So he just likes Touhou and can't decide of EoSD or PCB is better. :P
(The answer is, of course, PCB, although EoSD with the 3rd party sprites comes close)
 
I was about to say obviously EoSD is better
But that may just be bias since it's the first Touhou game I have ever played
First mainline touhou game. Actually Scarlet Weather Rhapsody was first
 
First Touhou game I played was HRtP (though obviously not when it first came out).
So I actually played them in order, and only discovered the fandom when I hit the Windows games.
 
That was PC Engine era, wasn't it?
 
NEC PC9801, yes.
The first 5 were PC98 games. I love their music.
 
8:18 AM
I never played PC98 era touhou. To me, it was mostly Touhou 6-9
and 10.5
But man, the soundtrack...
 
I've played up to... that one with Clownpiece.
After that, personal life issues came up and I didn't have time for games.
(They still aren't resolved ;_;)
 
Man, I wish I could help :(
Though things on my end are getting better
My girlfriend is working on her insecurities, and I can tell she's taking things serious
Although she still has this irrational hatred for anything related to Japan
 
Maybe she'll realize that weeb stuff isn't really that bad. :P
damn
 
When she saw that I wrote that I liked Touhou, we were shouting at each other for hours
 
Holy shit
 
8:21 AM
Well, in her mind anything even remotely related to japan is by default degenerate
 
So by hate, you really mean hate.
 
Yes, in the actual sense of the word
 
She saw you wrote it where, here?
 
The only exception is stuff published by Studio Ghibli
Yes, here
 
So she reads your chat transcripts lol
 
8:22 AM
Yeah, which is still...well, things are the way they are
But well, I told her I listen to some japanese music and she just has to deal with it
 
I could never stand someone who invaded my privacy like that (not that I consider that I have a reasonable expectation of privacy on a public, permanently-archived chat transcript, of course)
What is it about Japan that she hates?
 
I also told her I'm occassionally on 4chan, which was also a big fight
 
Well you're on /k/ which isn't a Japanese-related board.
 
Is your gpg key still valid, then I can tell you the whole story
 
Not still valid.
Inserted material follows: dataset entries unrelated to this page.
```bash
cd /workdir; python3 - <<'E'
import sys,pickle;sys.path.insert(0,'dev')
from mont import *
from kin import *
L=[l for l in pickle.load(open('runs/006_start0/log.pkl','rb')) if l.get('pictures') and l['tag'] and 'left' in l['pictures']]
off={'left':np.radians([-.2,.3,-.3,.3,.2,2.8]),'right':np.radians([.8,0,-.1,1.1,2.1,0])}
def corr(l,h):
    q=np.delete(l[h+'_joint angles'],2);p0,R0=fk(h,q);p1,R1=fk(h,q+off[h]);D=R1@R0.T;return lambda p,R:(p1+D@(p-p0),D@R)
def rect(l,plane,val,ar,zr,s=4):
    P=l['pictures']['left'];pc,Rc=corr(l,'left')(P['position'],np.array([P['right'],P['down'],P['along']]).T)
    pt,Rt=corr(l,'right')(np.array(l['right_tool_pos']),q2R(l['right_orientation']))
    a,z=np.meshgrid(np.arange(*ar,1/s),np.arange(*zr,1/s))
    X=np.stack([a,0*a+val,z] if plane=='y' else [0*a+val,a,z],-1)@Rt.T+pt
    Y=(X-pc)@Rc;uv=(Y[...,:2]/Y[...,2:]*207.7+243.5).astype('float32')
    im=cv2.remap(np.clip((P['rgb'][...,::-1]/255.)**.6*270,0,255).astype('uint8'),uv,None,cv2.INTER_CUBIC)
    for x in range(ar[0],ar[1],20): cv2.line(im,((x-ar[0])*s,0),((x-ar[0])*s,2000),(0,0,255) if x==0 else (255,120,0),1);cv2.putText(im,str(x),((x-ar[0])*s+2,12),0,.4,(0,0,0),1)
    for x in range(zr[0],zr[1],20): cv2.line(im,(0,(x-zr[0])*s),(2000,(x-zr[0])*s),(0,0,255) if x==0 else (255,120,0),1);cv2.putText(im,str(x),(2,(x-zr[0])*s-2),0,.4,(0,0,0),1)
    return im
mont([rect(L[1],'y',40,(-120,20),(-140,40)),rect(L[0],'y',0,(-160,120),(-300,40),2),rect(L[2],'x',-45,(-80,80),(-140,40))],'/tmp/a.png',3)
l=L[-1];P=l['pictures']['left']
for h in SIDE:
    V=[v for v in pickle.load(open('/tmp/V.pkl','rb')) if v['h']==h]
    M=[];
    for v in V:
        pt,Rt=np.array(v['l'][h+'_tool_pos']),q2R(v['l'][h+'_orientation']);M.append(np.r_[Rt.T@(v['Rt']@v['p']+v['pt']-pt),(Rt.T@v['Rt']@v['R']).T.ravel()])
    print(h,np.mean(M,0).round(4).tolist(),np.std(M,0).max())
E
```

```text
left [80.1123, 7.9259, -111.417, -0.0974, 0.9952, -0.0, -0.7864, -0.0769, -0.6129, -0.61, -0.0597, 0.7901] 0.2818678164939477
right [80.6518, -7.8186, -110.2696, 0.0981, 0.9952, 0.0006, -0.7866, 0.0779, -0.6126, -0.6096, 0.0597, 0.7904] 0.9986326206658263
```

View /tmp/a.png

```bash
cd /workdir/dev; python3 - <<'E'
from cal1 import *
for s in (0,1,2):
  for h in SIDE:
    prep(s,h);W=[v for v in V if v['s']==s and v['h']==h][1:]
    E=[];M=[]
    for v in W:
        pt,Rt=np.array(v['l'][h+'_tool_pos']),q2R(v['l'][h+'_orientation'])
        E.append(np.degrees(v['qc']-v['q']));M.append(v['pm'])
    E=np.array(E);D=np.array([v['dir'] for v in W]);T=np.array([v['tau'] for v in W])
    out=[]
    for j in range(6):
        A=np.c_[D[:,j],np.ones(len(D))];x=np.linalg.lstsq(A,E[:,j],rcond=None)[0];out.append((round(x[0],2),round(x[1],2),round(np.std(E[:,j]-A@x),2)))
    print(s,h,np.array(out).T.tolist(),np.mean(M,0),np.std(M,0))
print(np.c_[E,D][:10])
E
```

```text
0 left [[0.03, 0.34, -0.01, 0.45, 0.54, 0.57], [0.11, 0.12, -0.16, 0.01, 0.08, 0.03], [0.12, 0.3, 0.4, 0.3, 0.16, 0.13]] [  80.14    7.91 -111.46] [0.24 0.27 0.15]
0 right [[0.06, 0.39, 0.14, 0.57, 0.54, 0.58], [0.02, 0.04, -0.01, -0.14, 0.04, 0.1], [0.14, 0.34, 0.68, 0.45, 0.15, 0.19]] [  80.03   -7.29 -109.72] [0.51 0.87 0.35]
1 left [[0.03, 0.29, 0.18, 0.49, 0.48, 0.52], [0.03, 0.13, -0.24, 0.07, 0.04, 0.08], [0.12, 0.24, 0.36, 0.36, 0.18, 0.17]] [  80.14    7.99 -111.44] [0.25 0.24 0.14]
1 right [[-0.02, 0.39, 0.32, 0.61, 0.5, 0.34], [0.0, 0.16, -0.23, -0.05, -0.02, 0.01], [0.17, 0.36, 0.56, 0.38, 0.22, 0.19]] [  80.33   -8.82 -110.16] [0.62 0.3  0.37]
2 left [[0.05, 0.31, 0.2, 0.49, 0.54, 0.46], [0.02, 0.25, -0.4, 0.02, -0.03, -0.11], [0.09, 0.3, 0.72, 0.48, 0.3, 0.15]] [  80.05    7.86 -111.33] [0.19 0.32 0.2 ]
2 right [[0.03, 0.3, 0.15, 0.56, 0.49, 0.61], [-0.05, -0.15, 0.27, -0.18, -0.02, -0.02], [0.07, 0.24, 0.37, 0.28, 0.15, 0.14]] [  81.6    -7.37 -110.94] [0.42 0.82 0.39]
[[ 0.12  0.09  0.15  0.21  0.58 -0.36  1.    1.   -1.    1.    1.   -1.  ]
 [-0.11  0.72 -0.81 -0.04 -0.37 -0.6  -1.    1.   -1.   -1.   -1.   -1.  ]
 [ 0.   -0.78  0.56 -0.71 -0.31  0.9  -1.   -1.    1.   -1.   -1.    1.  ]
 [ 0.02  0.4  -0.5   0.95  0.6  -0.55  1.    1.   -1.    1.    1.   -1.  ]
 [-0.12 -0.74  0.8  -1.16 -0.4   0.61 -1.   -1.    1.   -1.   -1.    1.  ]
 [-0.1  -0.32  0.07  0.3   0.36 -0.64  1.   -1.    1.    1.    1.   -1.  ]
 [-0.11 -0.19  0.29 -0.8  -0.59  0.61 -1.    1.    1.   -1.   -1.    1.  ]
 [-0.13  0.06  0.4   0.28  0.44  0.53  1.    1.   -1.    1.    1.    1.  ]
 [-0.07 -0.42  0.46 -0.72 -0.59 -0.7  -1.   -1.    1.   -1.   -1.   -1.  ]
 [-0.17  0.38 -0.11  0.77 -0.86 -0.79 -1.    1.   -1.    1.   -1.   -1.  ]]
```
I'll create a new one. Link to a room to post it in?
 
8:23 AM
I'll make one
I think you got an invite
 
Send me your public key and I'll send you mine.
 
Okay, just a sec
 
(no need to sign)
 
still the same key
 
Public key sent encrypted to your public key.
 
8:31 AM
Man, now I need to remember my password :D
 
heh
I don't use a password, since it's ephemeral anyway.
It's kept in tmpfs.
 
alright, I got it
Now time to write
 
Heh - was just about to delete all Voile's nonsense and Schroeder got to it 32 seconds before me :-)
 
I was wondering when it'd get moved to chat. :P
 
Long overdue
 
8:37 AM
To be honest, I've seen worse nonsense than just a hatred for password managers.
 
Well - I was asleep, and I'm not back on full moderating duties yet...
 
For some reason, infosec seems to attract people with some very... wrong ideas.
 
Dunning-Kruger goes Info Sec basically
 
yeah
I think some people understand a fragment of something that the public doesn't, and they think they're special all of a sudden
 
Plus the high number of misconceptions around security policy.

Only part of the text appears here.